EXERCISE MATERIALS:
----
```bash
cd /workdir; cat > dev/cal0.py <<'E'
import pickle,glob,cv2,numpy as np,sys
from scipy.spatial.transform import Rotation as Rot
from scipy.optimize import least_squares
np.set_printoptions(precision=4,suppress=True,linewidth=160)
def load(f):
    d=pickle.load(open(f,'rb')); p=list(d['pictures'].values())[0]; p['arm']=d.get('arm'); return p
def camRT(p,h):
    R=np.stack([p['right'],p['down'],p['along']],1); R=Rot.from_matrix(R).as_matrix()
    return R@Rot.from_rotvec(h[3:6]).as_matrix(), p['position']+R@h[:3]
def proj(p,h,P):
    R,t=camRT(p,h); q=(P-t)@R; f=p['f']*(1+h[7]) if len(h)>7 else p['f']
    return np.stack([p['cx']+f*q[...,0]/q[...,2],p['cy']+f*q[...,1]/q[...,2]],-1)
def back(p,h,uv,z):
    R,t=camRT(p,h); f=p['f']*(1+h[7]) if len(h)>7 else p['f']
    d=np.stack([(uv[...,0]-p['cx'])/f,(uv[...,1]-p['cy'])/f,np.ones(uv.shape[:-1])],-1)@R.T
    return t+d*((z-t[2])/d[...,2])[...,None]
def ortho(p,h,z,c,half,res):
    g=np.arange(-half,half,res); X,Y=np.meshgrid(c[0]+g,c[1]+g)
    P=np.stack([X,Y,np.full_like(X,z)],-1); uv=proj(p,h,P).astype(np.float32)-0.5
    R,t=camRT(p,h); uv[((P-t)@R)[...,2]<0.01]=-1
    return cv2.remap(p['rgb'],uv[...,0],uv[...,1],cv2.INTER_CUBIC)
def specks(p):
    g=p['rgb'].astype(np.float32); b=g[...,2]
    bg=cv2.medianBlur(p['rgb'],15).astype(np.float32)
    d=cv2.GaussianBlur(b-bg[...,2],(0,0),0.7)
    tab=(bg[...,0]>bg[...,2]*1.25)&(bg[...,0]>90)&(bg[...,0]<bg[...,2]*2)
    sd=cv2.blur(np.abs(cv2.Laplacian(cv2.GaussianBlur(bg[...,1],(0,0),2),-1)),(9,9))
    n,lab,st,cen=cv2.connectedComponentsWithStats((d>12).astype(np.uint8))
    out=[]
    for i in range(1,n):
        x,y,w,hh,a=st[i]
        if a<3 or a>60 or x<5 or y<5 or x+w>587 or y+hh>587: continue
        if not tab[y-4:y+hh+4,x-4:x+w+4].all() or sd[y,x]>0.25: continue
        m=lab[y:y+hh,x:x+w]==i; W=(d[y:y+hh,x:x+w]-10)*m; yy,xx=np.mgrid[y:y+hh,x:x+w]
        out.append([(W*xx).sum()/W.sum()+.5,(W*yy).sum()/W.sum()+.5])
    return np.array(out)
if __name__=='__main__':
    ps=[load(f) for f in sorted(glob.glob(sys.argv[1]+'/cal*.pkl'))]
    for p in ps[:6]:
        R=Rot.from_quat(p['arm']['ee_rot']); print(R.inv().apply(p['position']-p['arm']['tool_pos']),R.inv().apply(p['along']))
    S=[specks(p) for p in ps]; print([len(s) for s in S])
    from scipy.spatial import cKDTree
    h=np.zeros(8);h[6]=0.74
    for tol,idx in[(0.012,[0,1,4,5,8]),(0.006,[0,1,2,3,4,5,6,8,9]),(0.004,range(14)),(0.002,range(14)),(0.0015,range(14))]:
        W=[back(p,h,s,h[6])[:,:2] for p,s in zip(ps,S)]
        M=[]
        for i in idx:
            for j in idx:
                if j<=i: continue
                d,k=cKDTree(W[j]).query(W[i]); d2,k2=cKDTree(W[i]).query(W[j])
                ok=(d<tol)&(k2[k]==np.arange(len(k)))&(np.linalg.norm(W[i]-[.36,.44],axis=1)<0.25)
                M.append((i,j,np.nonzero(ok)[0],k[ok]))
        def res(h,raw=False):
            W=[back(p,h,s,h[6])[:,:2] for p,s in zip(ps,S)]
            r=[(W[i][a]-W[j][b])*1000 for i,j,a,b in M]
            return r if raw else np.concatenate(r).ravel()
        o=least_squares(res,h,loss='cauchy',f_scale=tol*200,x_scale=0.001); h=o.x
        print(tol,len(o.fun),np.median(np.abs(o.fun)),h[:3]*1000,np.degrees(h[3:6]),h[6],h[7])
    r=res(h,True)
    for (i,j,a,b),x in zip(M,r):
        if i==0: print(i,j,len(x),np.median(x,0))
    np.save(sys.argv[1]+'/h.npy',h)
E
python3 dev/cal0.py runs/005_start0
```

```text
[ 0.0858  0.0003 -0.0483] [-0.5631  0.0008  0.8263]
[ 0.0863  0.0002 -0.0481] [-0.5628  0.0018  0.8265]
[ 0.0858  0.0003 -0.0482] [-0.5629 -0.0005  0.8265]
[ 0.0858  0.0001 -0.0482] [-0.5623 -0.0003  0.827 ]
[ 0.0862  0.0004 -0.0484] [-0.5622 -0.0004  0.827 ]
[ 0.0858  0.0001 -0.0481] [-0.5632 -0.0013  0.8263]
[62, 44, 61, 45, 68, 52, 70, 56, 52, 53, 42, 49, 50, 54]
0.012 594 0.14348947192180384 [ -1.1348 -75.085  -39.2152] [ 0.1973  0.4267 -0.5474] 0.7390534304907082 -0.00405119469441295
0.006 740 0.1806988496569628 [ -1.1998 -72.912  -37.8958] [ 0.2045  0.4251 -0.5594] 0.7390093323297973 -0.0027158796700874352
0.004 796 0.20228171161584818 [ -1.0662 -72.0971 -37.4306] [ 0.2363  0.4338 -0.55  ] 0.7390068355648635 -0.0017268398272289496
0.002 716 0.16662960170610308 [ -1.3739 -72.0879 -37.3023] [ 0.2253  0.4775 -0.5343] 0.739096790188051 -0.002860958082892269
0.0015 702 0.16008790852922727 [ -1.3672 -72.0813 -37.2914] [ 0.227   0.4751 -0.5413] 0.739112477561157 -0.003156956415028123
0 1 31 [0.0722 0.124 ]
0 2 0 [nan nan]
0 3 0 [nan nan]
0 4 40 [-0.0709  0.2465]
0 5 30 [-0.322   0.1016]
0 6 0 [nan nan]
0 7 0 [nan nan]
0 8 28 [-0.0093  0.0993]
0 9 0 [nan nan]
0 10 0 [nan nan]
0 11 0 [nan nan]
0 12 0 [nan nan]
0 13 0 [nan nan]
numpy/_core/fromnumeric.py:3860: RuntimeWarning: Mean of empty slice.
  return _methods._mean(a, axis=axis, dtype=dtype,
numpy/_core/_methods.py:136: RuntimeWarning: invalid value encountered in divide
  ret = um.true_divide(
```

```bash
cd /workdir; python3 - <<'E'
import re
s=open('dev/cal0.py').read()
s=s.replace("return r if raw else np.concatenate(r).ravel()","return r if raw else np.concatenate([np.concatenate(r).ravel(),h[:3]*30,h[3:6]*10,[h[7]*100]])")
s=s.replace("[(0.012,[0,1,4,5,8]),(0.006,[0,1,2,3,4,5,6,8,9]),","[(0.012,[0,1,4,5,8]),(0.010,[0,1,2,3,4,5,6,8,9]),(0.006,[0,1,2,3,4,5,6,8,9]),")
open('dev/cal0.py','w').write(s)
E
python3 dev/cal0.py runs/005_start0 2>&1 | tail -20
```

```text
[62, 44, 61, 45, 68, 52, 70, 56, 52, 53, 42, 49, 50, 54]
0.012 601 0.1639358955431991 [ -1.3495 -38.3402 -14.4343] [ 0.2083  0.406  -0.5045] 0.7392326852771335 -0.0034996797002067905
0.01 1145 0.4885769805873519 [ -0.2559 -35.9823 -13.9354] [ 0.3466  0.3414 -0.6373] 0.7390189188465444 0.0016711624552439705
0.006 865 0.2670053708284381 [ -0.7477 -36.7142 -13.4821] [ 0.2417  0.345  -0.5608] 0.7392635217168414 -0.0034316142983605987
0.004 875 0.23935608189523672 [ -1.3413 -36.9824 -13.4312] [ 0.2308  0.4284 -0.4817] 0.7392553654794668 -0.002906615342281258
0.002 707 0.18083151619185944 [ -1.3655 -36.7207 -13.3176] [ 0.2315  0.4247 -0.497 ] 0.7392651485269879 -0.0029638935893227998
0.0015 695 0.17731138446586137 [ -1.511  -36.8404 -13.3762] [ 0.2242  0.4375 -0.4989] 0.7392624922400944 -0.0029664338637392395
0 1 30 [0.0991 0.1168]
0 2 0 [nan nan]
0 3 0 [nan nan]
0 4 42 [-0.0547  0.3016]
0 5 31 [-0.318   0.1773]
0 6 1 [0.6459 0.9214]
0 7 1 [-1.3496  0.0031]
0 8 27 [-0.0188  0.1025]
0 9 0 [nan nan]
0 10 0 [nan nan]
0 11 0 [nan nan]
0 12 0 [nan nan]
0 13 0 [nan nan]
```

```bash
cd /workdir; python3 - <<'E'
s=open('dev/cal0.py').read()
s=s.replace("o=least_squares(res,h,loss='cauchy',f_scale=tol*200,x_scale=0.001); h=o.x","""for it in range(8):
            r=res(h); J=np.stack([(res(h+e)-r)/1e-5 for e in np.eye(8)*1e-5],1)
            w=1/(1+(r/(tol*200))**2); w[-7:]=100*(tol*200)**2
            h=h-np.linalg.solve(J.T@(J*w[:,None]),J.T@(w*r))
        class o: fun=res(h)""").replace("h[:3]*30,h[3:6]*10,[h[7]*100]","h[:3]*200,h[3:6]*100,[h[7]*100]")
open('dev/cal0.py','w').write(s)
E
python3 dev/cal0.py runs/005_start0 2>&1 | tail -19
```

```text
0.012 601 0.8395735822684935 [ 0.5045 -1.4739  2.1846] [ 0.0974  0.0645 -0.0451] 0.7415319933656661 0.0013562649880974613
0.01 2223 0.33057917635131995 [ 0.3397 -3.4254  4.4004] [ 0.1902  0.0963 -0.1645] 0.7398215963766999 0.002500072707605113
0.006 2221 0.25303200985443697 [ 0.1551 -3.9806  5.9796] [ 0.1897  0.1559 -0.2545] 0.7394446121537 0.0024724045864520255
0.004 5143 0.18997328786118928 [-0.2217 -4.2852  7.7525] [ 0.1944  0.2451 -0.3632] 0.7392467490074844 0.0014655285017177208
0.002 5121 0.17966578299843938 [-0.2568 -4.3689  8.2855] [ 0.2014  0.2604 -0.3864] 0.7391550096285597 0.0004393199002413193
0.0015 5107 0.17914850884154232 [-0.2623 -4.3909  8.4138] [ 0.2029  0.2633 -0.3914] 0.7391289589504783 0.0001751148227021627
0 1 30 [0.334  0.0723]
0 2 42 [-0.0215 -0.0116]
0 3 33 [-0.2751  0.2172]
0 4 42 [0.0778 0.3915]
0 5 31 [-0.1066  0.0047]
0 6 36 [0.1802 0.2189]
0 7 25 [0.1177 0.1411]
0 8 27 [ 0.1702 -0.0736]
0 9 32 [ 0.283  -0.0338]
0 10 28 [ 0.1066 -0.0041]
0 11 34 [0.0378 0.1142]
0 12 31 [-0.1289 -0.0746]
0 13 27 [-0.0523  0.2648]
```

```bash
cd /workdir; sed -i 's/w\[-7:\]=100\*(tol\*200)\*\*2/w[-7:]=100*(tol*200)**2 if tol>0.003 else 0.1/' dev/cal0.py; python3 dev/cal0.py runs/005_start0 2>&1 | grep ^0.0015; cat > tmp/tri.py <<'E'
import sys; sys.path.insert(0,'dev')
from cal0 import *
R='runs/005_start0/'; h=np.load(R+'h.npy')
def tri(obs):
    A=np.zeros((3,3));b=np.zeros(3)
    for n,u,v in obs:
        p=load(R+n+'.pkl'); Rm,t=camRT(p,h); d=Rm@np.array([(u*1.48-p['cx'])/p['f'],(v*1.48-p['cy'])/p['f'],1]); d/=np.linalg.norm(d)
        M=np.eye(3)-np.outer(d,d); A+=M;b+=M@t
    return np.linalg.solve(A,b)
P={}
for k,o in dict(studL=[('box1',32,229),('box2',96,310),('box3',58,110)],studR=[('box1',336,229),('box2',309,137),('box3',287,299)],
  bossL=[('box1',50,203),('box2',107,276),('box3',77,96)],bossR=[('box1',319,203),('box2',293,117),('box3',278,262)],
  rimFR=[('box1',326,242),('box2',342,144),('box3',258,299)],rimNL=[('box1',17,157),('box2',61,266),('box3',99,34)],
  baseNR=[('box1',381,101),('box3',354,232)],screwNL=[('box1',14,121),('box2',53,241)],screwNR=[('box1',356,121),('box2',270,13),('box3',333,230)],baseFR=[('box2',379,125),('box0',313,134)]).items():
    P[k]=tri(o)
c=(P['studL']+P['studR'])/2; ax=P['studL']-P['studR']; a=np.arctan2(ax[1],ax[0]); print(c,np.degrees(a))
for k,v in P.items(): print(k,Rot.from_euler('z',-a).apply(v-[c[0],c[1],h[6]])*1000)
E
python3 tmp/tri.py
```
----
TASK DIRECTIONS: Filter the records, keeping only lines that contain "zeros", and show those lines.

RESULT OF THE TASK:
    h=np.zeros(8);h[6]=0.74
    A=np.zeros((3,3));b=np.zeros(3)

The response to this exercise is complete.